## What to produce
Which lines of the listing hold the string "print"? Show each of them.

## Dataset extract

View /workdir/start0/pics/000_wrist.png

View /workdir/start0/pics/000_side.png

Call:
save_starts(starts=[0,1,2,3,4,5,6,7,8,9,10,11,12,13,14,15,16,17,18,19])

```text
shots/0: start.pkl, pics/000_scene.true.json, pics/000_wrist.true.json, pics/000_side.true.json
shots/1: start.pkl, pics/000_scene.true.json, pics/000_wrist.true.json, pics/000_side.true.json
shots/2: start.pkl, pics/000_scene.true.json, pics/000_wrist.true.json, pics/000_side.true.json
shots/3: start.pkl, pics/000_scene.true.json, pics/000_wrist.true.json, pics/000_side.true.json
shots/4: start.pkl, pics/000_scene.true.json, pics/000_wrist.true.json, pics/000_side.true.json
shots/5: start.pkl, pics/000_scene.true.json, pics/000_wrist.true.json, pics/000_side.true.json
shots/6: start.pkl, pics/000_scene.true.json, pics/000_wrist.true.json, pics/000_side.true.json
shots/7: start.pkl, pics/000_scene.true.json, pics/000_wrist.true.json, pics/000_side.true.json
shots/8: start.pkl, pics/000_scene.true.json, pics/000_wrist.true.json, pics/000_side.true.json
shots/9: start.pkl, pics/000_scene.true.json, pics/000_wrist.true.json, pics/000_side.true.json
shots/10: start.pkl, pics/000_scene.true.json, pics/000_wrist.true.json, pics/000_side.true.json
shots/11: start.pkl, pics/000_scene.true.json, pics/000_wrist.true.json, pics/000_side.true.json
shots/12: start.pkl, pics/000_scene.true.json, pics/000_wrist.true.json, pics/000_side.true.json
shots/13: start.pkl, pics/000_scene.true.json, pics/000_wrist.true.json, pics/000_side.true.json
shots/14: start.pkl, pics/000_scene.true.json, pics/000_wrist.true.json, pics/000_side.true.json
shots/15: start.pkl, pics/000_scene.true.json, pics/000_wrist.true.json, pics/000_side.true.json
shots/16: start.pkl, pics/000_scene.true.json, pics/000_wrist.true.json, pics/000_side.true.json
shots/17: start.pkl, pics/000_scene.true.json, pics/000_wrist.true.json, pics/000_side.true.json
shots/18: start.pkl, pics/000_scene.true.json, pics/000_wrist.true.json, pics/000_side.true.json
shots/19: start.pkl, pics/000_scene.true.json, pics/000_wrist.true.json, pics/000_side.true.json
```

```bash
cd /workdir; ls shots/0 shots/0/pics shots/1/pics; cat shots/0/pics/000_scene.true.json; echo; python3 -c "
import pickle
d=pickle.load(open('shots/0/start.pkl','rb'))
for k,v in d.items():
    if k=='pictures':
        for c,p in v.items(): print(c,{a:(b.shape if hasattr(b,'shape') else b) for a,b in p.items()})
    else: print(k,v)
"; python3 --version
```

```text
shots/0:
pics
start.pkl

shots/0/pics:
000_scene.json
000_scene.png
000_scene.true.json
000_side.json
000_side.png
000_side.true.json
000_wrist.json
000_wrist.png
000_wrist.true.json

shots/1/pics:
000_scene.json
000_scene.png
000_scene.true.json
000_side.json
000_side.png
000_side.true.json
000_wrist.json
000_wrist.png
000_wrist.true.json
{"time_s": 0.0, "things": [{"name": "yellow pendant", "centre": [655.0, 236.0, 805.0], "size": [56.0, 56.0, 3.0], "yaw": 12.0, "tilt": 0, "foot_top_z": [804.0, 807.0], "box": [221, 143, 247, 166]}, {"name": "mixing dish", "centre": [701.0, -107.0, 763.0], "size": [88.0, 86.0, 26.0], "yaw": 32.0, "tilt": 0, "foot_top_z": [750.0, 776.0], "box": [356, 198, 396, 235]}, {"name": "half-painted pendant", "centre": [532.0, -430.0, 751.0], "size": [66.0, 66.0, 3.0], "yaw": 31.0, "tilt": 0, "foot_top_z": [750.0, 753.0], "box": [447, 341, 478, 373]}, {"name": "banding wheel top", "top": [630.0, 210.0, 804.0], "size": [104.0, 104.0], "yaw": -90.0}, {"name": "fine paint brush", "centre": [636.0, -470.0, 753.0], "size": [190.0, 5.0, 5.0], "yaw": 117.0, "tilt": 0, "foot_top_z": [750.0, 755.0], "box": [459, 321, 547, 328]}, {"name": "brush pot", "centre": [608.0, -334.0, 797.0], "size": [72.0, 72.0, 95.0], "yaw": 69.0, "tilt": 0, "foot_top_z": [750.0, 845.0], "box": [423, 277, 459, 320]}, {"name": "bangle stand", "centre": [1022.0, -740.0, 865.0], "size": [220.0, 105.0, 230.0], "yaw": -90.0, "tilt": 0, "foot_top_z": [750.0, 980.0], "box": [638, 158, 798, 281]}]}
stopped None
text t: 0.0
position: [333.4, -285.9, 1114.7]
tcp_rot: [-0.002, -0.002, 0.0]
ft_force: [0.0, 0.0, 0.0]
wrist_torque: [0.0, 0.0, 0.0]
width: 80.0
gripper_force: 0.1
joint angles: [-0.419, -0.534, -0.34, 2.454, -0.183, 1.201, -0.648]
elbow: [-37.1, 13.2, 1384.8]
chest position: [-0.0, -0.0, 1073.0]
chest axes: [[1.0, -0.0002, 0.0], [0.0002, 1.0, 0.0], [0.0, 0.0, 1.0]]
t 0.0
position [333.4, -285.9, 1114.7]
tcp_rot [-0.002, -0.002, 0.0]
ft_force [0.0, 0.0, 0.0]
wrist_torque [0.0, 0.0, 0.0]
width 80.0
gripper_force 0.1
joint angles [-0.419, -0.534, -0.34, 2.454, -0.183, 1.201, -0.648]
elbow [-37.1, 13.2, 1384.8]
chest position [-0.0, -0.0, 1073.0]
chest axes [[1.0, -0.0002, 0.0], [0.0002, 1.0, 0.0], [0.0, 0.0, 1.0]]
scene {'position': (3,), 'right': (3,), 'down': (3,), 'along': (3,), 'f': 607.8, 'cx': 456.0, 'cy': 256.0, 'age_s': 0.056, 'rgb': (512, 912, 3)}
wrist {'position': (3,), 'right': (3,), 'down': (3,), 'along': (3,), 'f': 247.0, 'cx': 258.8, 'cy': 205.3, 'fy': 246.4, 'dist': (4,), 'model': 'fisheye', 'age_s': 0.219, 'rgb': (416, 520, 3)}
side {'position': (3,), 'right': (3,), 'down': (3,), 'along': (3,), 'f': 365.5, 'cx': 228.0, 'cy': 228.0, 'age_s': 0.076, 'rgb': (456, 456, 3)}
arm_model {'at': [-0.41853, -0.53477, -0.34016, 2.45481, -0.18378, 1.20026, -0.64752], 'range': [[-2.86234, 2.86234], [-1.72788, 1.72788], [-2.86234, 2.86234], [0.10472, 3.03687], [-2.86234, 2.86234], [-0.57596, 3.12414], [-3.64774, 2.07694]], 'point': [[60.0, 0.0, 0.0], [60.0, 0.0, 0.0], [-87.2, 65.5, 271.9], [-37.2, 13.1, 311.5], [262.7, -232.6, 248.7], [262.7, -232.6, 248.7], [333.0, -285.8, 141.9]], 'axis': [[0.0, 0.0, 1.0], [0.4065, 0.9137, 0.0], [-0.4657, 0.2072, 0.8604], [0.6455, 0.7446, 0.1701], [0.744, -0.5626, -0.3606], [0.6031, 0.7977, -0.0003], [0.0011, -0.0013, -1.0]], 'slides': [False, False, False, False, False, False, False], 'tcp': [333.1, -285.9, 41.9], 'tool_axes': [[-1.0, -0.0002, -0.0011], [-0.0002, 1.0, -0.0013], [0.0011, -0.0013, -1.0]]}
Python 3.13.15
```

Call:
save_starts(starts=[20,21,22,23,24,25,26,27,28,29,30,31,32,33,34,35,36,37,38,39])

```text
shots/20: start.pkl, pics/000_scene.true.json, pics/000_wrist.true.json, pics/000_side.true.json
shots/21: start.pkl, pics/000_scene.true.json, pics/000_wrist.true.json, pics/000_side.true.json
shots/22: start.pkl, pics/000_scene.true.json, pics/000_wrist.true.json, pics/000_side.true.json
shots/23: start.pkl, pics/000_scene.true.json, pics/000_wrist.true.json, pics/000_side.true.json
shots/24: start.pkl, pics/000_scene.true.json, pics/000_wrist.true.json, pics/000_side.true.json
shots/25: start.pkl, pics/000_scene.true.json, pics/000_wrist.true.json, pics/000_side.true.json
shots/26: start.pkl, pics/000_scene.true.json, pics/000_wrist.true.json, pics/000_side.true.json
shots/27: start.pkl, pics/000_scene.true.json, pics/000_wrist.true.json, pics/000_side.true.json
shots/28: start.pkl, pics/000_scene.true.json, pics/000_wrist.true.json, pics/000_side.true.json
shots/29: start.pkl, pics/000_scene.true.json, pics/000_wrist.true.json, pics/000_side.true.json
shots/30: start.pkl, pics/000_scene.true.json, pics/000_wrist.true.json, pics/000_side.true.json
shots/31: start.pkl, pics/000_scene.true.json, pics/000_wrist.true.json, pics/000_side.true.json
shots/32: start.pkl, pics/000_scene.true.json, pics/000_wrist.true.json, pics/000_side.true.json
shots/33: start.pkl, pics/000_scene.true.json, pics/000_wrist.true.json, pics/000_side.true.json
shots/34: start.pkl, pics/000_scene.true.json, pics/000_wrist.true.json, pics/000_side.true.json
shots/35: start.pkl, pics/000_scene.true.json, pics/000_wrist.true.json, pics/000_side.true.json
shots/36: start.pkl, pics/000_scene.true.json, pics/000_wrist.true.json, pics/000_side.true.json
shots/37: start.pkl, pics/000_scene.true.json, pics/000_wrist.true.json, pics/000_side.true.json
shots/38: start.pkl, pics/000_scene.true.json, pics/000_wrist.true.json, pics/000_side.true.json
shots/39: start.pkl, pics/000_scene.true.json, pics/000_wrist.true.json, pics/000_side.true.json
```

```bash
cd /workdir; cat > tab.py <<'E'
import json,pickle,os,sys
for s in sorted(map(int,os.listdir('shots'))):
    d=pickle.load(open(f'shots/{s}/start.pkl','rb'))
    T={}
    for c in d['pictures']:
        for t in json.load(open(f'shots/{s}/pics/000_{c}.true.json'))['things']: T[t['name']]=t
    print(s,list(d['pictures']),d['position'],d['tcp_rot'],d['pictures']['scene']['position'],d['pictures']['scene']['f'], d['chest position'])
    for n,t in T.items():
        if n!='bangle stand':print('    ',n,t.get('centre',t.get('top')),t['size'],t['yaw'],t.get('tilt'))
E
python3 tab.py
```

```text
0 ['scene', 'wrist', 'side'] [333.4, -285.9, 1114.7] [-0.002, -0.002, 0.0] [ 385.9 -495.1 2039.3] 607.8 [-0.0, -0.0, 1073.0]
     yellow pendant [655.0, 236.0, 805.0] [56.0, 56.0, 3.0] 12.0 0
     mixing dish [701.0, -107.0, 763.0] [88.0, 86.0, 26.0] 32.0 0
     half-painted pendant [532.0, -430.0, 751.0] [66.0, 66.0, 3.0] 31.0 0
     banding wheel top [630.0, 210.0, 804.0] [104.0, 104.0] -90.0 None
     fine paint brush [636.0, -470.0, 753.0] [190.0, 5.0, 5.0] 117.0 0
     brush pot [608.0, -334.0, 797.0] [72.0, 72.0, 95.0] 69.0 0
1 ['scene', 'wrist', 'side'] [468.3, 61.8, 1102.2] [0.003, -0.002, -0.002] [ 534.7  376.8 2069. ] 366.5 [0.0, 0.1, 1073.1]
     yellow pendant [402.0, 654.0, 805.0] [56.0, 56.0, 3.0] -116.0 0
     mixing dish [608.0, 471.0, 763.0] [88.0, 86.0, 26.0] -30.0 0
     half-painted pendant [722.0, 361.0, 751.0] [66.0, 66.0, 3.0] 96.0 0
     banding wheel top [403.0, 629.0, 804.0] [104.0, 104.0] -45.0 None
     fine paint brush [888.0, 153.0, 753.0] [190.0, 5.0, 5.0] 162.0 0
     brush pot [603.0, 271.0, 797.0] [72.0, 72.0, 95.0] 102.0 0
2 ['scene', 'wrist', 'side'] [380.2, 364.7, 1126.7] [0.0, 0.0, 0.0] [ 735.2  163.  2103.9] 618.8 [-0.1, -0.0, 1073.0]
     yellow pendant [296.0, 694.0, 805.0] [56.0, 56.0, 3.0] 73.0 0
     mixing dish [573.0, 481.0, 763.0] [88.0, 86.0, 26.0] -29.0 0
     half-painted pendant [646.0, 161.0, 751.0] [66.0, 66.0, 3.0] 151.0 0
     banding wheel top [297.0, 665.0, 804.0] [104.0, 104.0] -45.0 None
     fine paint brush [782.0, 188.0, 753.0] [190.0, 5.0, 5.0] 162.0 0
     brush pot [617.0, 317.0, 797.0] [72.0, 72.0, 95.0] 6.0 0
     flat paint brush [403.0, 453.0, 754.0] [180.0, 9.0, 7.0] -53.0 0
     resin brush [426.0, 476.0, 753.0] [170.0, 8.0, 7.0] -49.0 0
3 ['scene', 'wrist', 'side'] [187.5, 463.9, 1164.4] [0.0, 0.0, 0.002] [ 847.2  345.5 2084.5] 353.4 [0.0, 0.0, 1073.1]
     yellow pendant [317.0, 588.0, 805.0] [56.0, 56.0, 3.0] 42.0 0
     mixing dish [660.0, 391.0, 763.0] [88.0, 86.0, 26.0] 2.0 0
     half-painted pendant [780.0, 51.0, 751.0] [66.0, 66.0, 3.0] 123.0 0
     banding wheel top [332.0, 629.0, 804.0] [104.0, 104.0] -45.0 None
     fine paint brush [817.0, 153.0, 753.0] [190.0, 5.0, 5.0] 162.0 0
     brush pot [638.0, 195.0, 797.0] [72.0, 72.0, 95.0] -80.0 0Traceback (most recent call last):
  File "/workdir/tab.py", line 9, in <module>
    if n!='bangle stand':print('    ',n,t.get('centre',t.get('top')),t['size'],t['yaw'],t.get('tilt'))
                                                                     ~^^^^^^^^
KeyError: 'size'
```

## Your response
        for c,p in v.items(): print(c,{a:(b.shape if hasattr(b,'shape') else b) for a,b in p.items()})
    else: print(k,v)
    print(s,list(d['pictures']),d['position'],d['tcp_rot'],d['pictures']['scene']['position'],d['pictures']['scene']['f'], d['chest position'])
        if n!='bangle stand':print('    ',n,t.get('centre',t.get('top')),t['size'],t['yaw'],t.get('tilt'))
    if n!='bangle stand':print('    ',n,t.get('centre',t.get('top')),t['size'],t['yaw'],t.get('tilt'))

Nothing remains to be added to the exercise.